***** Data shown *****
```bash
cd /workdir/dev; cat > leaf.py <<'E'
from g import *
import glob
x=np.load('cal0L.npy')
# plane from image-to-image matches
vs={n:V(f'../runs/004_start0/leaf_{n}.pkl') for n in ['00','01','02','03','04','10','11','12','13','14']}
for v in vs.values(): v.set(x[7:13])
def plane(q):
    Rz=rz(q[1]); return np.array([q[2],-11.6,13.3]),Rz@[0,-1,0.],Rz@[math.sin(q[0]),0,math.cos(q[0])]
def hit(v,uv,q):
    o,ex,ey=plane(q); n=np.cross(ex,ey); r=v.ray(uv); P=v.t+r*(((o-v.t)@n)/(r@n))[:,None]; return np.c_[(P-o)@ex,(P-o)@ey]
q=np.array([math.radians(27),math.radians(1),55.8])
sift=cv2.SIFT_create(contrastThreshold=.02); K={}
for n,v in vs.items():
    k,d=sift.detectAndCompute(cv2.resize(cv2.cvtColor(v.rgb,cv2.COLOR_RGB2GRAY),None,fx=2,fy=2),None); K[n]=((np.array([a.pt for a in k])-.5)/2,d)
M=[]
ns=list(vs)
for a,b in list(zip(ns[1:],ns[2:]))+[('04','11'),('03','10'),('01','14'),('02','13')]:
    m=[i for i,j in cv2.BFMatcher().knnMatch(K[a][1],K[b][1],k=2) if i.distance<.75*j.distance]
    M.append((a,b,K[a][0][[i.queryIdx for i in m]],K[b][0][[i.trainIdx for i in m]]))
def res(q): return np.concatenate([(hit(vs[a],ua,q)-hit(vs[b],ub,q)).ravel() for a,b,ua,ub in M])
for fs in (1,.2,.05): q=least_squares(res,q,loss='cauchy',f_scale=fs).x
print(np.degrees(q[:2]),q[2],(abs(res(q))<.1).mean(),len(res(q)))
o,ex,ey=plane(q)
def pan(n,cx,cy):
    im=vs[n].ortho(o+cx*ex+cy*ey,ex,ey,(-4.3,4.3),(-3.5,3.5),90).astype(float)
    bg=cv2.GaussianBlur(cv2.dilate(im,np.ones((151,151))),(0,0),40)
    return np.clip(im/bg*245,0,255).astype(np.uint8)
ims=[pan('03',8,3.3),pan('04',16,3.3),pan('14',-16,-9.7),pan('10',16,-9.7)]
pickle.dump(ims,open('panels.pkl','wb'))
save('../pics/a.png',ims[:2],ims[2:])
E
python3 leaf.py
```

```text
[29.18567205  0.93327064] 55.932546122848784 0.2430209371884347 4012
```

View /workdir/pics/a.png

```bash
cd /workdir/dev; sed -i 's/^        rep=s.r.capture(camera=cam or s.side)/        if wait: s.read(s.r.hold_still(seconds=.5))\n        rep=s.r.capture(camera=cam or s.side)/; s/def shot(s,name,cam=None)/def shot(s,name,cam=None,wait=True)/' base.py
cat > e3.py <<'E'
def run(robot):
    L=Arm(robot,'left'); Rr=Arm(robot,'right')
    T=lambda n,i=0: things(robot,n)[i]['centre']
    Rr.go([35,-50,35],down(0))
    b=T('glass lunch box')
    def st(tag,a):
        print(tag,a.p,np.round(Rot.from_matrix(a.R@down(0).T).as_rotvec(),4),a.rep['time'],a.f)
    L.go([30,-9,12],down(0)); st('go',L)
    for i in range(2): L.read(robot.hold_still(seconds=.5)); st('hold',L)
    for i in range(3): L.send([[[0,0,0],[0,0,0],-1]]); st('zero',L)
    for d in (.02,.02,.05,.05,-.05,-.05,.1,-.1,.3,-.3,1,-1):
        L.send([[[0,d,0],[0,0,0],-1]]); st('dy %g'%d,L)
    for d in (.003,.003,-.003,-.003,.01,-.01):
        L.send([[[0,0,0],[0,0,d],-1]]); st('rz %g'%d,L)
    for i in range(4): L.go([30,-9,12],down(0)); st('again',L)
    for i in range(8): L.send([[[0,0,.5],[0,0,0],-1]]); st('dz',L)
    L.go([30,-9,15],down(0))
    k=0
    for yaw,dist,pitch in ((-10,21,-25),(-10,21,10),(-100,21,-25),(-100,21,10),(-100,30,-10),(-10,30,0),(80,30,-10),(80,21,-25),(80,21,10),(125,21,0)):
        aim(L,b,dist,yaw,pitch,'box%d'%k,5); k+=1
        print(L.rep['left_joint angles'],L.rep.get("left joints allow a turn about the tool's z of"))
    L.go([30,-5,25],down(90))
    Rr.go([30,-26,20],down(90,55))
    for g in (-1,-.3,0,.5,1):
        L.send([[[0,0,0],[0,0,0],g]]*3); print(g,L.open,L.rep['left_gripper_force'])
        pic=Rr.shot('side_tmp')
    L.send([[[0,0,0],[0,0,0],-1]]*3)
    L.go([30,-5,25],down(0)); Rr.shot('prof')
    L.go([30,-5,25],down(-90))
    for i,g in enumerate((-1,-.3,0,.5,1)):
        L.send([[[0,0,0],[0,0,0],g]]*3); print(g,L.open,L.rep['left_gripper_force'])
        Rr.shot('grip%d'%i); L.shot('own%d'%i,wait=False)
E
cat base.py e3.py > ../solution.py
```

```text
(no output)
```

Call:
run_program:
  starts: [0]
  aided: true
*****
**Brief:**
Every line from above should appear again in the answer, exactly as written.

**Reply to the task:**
```bash
cd /workdir/dev; cat > leaf.py <<'E'
from g import *
import glob
x=np.load('cal0L.npy')
# plane from image-to-image matches
vs={n:V(f'../runs/004_start0/leaf_{n}.pkl') for n in ['00','01','02','03','04','10','11','12','13','14']}
for v in vs.values(): v.set(x[7:13])
def plane(q):
    Rz=rz(q[1]); return np.array([q[2],-11.6,13.3]),Rz@[0,-1,0.],Rz@[math.sin(q[0]),0,math.cos(q[0])]
def hit(v,uv,q):
    o,ex,ey=plane(q); n=np.cross(ex,ey); r=v.ray(uv); P=v.t+r*(((o-v.t)@n)/(r@n))[:,None]; return np.c_[(P-o)@ex,(P-o)@ey]
q=np.array([math.radians(27),math.radians(1),55.8])
sift=cv2.SIFT_create(contrastThreshold=.02); K={}
for n,v in vs.items():
    k,d=sift.detectAndCompute(cv2.resize(cv2.cvtColor(v.rgb,cv2.COLOR_RGB2GRAY),None,fx=2,fy=2),None); K[n]=((np.array([a.pt for a in k])-.5)/2,d)
M=[]
ns=list(vs)
for a,b in list(zip(ns[1:],ns[2:]))+[('04','11'),('03','10'),('01','14'),('02','13')]:
    m=[i for i,j in cv2.BFMatcher().knnMatch(K[a][1],K[b][1],k=2) if i.distance<.75*j.distance]
    M.append((a,b,K[a][0][[i.queryIdx for i in m]],K[b][0][[i.trainIdx for i in m]]))
def res(q): return np.concatenate([(hit(vs[a],ua,q)-hit(vs[b],ub,q)).ravel() for a,b,ua,ub in M])
for fs in (1,.2,.05): q=least_squares(res,q,loss='cauchy',f_scale=fs).x
print(np.degrees(q[:2]),q[2],(abs(res(q))<.1).mean(),len(res(q)))
o,ex,ey=plane(q)
def pan(n,cx,cy):
    im=vs[n].ortho(o+cx*ex+cy*ey,ex,ey,(-4.3,4.3),(-3.5,3.5),90).astype(float)
    bg=cv2.GaussianBlur(cv2.dilate(im,np.ones((151,151))),(0,0),40)
    return np.clip(im/bg*245,0,255).astype(np.uint8)
ims=[pan('03',8,3.3),pan('04',16,3.3),pan('14',-16,-9.7),pan('10',16,-9.7)]
pickle.dump(ims,open('panels.pkl','wb'))
save('../pics/a.png',ims[:2],ims[2:])
E
python3 leaf.py
```

```text
[29.18567205  0.93327064] 55.932546122848784 0.2430209371884347 4012
```

View /workdir/pics/a.png

```bash
cd /workdir/dev; sed -i 's/^        rep=s.r.capture(camera=cam or s.side)/        if wait: s.read(s.r.hold_still(seconds=.5))\n        rep=s.r.capture(camera=cam or s.side)/; s/def shot(s,name,cam=None)/def shot(s,name,cam=None,wait=True)/' base.py
cat > e3.py <<'E'
def run(robot):
    L=Arm(robot,'left'); Rr=Arm(robot,'right')
    T=lambda n,i=0: things(robot,n)[i]['centre']
    Rr.go([35,-50,35],down(0))
    b=T('glass lunch box')
    def st(tag,a):
        print(tag,a.p,np.round(Rot.from_matrix(a.R@down(0).T).as_rotvec(),4),a.rep['time'],a.f)
    L.go([30,-9,12],down(0)); st('go',L)
    for i in range(2): L.read(robot.hold_still(seconds=.5)); st('hold',L)
    for i in range(3): L.send([[[0,0,0],[0,0,0],-1]]); st('zero',L)
    for d in (.02,.02,.05,.05,-.05,-.05,.1,-.1,.3,-.3,1,-1):
        L.send([[[0,d,0],[0,0,0],-1]]); st('dy %g'%d,L)
    for d in (.003,.003,-.003,-.003,.01,-.01):
        L.send([[[0,0,0],[0,0,d],-1]]); st('rz %g'%d,L)
    for i in range(4): L.go([30,-9,12],down(0)); st('again',L)
    for i in range(8): L.send([[[0,0,.5],[0,0,0],-1]]); st('dz',L)
    L.go([30,-9,15],down(0))
    k=0
    for yaw,dist,pitch in ((-10,21,-25),(-10,21,10),(-100,21,-25),(-100,21,10),(-100,30,-10),(-10,30,0),(80,30,-10),(80,21,-25),(80,21,10),(125,21,0)):
        aim(L,b,dist,yaw,pitch,'box%d'%k,5); k+=1
        print(L.rep['left_joint angles'],L.rep.get("left joints allow a turn about the tool's z of"))
    L.go([30,-5,25],down(90))
    Rr.go([30,-26,20],down(90,55))
    for g in (-1,-.3,0,.5,1):
        L.send([[[0,0,0],[0,0,0],g]]*3); print(g,L.open,L.rep['left_gripper_force'])
        pic=Rr.shot('side_tmp')
    L.send([[[0,0,0],[0,0,0],-1]]*3)
    L.go([30,-5,25],down(0)); Rr.shot('prof')
    L.go([30,-5,25],down(-90))
    for i,g in enumerate((-1,-.3,0,.5,1)):
        L.send([[[0,0,0],[0,0,0],g]]*3); print(g,L.open,L.rep['left_gripper_force'])
        Rr.shot('grip%d'%i); L.shot('own%d'%i,wait=False)
E
cat base.py e3.py > ../solution.py
```

```text
(no output)
```

Call:
run_program:
  starts: [0]
  aided: true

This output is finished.